In Political Science and Constitutional Law studies, in many countries and political systems in the world, it is possible for a Presidential candidate to win an election while the political party they represent gets the second highest seats in Parliament.
This means that in Uganda, whose electoral system is Presidential than Parliamentary, (meaning that you vote for the President directly than through voting for a party), the party with majority seats in Parliament can lose the Presidential election. This is what has happened.
This is what has happened from 2006, the first "multiparty" election in the country. Kizza Besigye beat Museveni at the polls while Museveni's party, the NRM got more seats in Parliament than Besigye's FDC. Museveni has staged a coup at every election.
The hope and optimism many put in the Robert Kyagulanyi Ssentamu candidature was based primarily on a desire for a candidate who can do what Besigye had failed to do in the 2006, 2011, and 2016 elections, i.e. reclaim a stolen electoral victory.
In 2011, Besigye and many people including Matthias Mpuuga launched the Walk to Work protests with an intent to reclaim the stolen election, while in 2016, he through the People's Government and the Defiance ideological line intended to do the same. It is now called Plan B.
Plan B is about People Power, how do you undo the theft of an election? If you do not reclaim the presidential election from the dictator, the party "naturally" gets divided between those committed to removing dictatorship and those serving in Parliament as the opposition.
FDC for the last 15 years is an example of the ideological fracture, between well-paid politicians who form the parliamentary party, under the Leader of Opposition, POA renamed that position to minority leader, and the revolutionary workers in the party under the party president.
It is a contradiction that weakens the revolutionary forces. the salary and perks that people get as MPs, even if on the opposition side greatly weaken and demoralize struggle-workers who do not occupy any office. No wonder, Museveni keeps buying these politicians off.
For those who have been elected as MPs, how do you work as the "opposition" while fighting to remove the dictatorship? It is a very big contradiction that requires wisdom and superior strategy to resolve. Bobi won the election, NUP MPs are the government side in parliament.
NUP MPs accepting "opposition" roles is betrayal of the revolution by ballot, we can use euphemisms around it, but it is what it is. It is a contradiction that led to the splitting of FDC, in fact. How to reclaim a stolen presidential victory is NUP's biggest challenge now.
The radical (and this is nobody in the decades of fighting the Museveni dictatorship) of the elected NUP MPs would denounce their victory on the sound ideological principle that if Bobi is not president, they can't be MPs, their only seat in Parliament is the government side.

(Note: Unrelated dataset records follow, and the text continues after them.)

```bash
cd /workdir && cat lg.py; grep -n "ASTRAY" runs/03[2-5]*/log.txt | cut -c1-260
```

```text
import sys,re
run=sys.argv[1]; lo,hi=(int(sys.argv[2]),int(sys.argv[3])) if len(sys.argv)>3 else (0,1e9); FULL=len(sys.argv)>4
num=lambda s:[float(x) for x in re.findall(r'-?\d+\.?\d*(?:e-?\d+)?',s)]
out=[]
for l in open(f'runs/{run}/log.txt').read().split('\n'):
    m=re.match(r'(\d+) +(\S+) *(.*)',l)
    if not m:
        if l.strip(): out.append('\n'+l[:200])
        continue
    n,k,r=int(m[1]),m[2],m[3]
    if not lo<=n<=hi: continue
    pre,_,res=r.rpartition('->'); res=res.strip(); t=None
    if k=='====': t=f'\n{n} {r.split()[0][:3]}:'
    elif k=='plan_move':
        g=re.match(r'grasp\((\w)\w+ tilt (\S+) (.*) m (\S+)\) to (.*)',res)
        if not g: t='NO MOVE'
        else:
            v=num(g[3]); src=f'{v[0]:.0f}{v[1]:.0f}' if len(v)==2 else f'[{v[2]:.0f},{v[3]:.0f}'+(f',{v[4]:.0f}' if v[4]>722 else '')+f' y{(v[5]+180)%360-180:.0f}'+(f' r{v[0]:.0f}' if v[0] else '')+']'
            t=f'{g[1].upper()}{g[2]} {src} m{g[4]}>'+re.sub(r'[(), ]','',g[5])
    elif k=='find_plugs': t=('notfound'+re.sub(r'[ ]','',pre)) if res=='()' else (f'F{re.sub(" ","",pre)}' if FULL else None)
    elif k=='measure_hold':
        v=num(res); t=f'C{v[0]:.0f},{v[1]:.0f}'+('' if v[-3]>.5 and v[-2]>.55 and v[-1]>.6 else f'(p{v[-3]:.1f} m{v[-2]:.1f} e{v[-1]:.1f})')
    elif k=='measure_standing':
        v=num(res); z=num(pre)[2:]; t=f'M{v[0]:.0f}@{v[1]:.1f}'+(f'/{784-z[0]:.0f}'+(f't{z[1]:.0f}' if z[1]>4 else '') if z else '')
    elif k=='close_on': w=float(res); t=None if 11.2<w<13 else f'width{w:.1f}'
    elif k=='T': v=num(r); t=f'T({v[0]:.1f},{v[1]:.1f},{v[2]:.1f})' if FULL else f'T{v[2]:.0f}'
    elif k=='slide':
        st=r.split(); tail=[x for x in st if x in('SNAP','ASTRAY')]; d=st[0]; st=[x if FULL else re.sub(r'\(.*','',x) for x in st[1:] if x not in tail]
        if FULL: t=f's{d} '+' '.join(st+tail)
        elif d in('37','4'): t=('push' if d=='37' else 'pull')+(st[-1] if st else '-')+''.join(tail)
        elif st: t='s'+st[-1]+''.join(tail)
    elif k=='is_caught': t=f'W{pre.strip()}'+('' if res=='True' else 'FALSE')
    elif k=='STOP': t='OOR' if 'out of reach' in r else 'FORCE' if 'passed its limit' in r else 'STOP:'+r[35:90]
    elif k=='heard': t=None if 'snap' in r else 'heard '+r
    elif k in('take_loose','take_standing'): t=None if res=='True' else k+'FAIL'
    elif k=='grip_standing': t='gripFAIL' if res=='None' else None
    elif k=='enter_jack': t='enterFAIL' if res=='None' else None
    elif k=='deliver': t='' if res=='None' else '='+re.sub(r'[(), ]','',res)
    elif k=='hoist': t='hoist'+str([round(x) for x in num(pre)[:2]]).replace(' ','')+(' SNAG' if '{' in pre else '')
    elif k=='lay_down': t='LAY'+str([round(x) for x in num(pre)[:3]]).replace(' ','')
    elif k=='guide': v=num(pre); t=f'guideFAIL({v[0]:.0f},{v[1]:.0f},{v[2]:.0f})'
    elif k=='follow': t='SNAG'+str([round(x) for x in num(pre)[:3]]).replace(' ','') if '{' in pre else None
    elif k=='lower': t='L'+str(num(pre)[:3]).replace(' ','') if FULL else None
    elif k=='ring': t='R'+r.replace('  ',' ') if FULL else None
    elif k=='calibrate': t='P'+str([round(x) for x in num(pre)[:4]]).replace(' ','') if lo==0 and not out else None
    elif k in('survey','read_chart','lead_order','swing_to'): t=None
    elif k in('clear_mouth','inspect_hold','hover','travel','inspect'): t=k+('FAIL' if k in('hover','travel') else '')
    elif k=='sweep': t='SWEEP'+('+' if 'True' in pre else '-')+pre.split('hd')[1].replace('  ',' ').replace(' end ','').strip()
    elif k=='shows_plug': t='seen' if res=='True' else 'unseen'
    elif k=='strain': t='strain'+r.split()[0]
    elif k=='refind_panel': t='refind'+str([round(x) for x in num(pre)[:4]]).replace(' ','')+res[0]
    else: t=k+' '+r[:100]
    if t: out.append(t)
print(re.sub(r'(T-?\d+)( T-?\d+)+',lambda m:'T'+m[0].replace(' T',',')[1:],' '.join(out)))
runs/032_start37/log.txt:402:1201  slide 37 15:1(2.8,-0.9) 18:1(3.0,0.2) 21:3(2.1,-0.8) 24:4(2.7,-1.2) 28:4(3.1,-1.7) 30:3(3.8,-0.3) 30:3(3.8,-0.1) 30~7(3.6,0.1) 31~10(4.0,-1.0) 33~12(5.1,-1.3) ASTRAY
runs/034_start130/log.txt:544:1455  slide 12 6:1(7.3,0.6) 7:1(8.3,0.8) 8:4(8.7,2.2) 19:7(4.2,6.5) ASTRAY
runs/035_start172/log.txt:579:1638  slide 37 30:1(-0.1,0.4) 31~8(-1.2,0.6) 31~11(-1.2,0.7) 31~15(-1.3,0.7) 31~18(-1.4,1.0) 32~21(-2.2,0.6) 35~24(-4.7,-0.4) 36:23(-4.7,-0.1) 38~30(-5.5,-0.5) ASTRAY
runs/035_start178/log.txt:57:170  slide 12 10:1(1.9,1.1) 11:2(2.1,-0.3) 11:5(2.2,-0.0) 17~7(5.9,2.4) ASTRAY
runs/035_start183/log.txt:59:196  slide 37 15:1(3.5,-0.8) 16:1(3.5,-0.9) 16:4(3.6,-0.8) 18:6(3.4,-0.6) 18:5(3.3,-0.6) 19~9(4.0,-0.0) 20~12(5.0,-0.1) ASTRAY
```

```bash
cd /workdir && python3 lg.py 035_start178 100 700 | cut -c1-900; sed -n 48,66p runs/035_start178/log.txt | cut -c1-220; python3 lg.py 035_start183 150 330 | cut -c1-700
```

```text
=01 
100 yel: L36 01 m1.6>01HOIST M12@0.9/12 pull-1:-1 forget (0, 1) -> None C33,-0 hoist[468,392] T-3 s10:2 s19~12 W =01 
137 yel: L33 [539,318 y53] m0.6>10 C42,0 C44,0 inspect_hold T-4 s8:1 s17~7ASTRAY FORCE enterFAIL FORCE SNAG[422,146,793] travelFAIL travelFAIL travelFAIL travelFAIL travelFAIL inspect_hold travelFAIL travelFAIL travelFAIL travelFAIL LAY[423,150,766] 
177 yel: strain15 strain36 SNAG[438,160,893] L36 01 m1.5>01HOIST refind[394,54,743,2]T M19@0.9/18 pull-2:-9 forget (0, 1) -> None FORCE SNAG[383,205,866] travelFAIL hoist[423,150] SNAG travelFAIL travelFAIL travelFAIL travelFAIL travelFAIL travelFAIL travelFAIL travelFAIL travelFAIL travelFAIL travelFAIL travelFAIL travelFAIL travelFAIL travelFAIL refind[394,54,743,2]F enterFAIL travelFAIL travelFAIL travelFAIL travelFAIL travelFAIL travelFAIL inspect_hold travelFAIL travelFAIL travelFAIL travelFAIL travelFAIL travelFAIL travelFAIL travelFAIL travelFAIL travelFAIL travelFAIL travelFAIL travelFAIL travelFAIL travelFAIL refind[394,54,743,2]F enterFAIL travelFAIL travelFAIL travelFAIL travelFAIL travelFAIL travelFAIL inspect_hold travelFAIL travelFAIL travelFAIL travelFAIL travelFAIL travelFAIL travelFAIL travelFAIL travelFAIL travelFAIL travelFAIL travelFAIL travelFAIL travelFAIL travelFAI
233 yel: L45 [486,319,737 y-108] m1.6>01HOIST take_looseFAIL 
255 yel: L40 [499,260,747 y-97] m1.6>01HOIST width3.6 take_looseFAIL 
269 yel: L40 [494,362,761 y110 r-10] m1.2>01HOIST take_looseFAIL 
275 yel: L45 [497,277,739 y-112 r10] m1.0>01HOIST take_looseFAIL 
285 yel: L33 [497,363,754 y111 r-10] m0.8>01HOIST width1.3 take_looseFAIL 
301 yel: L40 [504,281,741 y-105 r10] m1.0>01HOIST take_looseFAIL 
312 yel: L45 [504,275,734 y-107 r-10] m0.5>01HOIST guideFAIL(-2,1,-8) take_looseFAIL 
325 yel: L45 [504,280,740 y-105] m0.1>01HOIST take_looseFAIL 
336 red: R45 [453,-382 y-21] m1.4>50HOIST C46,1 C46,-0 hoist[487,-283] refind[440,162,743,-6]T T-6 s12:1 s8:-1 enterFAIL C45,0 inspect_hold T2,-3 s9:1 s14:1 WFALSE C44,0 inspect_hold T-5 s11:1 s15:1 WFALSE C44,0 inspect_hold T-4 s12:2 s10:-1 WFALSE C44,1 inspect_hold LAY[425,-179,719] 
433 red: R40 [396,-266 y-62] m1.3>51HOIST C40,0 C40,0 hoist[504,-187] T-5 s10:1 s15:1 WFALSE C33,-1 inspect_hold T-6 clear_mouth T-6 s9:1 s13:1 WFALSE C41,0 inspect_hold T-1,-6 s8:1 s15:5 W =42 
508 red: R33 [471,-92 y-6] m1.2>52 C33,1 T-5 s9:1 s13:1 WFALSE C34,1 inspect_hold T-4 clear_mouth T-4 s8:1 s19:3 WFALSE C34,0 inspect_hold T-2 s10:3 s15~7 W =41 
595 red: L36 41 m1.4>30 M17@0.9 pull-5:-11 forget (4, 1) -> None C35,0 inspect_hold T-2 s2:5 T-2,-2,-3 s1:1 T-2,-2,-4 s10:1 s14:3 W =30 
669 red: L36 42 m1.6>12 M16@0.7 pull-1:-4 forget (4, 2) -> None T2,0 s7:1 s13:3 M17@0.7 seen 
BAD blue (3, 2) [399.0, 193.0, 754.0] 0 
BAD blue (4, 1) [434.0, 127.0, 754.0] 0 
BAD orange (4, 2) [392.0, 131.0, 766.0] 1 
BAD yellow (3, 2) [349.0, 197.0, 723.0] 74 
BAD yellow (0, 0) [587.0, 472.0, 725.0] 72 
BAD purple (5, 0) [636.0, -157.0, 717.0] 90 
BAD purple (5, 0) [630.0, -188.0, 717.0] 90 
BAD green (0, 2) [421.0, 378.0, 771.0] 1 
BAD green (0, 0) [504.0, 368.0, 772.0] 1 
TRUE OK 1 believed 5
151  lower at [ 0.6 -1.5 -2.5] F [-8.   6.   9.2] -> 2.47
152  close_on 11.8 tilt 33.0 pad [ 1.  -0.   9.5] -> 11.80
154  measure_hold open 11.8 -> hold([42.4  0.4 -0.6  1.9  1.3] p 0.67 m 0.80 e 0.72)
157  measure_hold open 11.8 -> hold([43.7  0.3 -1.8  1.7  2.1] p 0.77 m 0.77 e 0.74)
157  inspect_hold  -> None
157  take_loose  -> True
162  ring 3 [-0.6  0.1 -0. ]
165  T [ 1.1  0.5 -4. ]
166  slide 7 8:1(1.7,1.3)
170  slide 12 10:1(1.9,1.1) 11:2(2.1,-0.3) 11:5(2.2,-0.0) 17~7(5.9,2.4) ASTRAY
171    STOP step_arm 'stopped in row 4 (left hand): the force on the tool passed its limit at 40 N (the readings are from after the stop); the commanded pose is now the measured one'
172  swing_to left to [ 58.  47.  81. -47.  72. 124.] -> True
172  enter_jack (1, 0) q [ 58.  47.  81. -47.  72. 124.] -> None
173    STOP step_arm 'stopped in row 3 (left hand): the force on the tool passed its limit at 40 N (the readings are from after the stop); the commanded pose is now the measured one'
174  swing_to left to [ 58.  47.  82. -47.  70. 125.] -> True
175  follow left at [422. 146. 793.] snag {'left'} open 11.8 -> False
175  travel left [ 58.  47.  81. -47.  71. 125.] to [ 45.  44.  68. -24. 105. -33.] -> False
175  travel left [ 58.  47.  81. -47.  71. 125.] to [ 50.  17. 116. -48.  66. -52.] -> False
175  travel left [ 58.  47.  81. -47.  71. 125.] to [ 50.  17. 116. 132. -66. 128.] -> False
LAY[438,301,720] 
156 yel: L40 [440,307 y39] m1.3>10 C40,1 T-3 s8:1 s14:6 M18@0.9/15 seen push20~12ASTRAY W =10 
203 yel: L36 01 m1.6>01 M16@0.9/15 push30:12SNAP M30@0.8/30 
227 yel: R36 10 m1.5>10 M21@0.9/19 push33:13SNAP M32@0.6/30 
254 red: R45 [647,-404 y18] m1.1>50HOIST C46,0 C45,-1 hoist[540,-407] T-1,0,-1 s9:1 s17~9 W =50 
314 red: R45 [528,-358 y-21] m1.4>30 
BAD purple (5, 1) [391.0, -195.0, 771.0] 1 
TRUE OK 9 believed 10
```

This crisis of Museveni stealing the presidential election, and then obviously covertly and overtly working to buy off those elected as MPs on opposition parties' tickets, especially that of the winning presidential candidate, is perhaps the biggest crisis in the struggle.
Principled revolutionary politics would require from elected NUP MPs a boycott of Parliament, as long as Bobi is not President, as the true election results show. That is what turning an election into a revolution means.
Taking up seats in Parliament while Museveni is in office is betrayal of the revolution. It is what it is.

Obviously, the mark of leadership is the ability to resolve difficult contradictions, to steer a people, a country, in times of crisis. NUP and People Power, lead us.
The people, are after all not just analysts, or bystanders, they are active participants in struggle. The radical / revolutionary ones insist that the whole system needs to go. The reformist / moderate ones lie to themselves that they can fight from within the system.
NUP and the MPs elected on its ticket can choose revolution or reformism. Bobi as the leader of the party obviously will guide what will happen. FDC provides very important lessons. We could go back to DP as a parliamentary opposition party during the 1980-1985 period, too.